If you simply block off ventilation into the engine bay, the fan simply can only pull so much air through no matter what, so I'm not sure there is anything to be learned from the Beetle owner's experience, but if I'm wrong about what he was doing, it may fit into my theory the way the Bay Window Bus owner does. In the case of the Bay Window Bus, my theory is that these vehicles only had a top speed of 65 miles per hour, and that was full throttle on a flat highway with no wind. The engine was a 1600 cc (1584 cc) engine that had a maximum of 57 horsepower, and could only intake so much air, and the fan itself consumes the rest of the available air entering the engine bay through the ventilation. When you move to a much larger engine, that consumes a lot more air, and you add additional air flow through the combination of a higher performing fan, a velocity ring, and spinning that fan faster for a given RPM with a smaller diameter pulley, and then drive at speeds the vehicle was never intended to operate at, I think you get a number of issues.


The first issue, is that spinning a higher performing fan faster, means that you will encounter belt slip earlier, as a higher performing fan will use more horsepower. Based on my calculations, belt slip on a standard v-belt will start around 250 to 300 RPM sooner, and he was using a standard v-belt. Based on his gear ratios and tire size, he definitely was experiencing some belt slip at those 75 mile per hour speeds, but that would probably only mean that he was getting about the same cooling than he was getting before, so that doesn't really explain the entirety of the issue.


The second issue is the amount of air being used by the engine itself, and certainly that has some bearing, but again, based on the physics of the air flow into the engine, the engine was not likely to cause much of an issue, stealing airflow from the cooling system. That leads us to what I think is the primary culprit.
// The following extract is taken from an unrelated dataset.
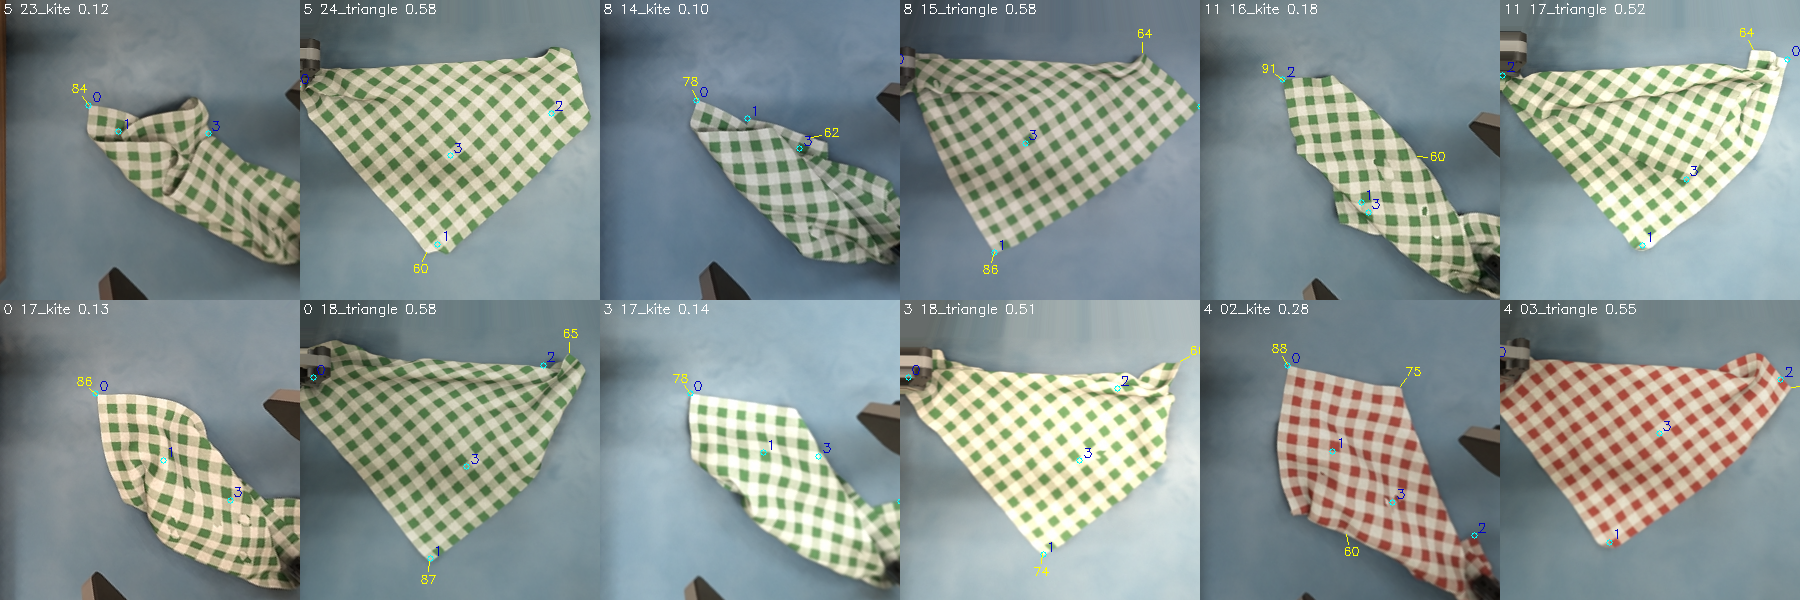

So, the third and final issue, is simply that the ventilation into the engine bay is effected by the higher speeds in such a way, that air flow has considerably more friction to overcome to enter the engine bay at those much higher speeds than the vehicle was ever intended to go. Given the nature of the straight radial blade centrifugal design, with that higher static pressure, the fans performance suffers more than the squirrel cage design, and airflow drops enough to cause cooling problems with the much higher performance engine, which requires considerably more cooling to begin with. That seems to be the only possible explanation that fits the data presented to me through the post. While I cannot be 100% sure, as I cannot take measurements from the vehicle and I don't own or have access to a Bay Window Bus for testing, this does seem to make sense, and possibly explain why this customer would get the results that he had, and why other customers were not having any problems. So, I felt like I needed to go back to the drawing board and rethink everything, because I don't want any particular use cases where the lightweight cooling fan doesn't work better than OEM. It's really just that simple, my desire is to ship a product that I have full confidence will always outperform OEM under all conditions.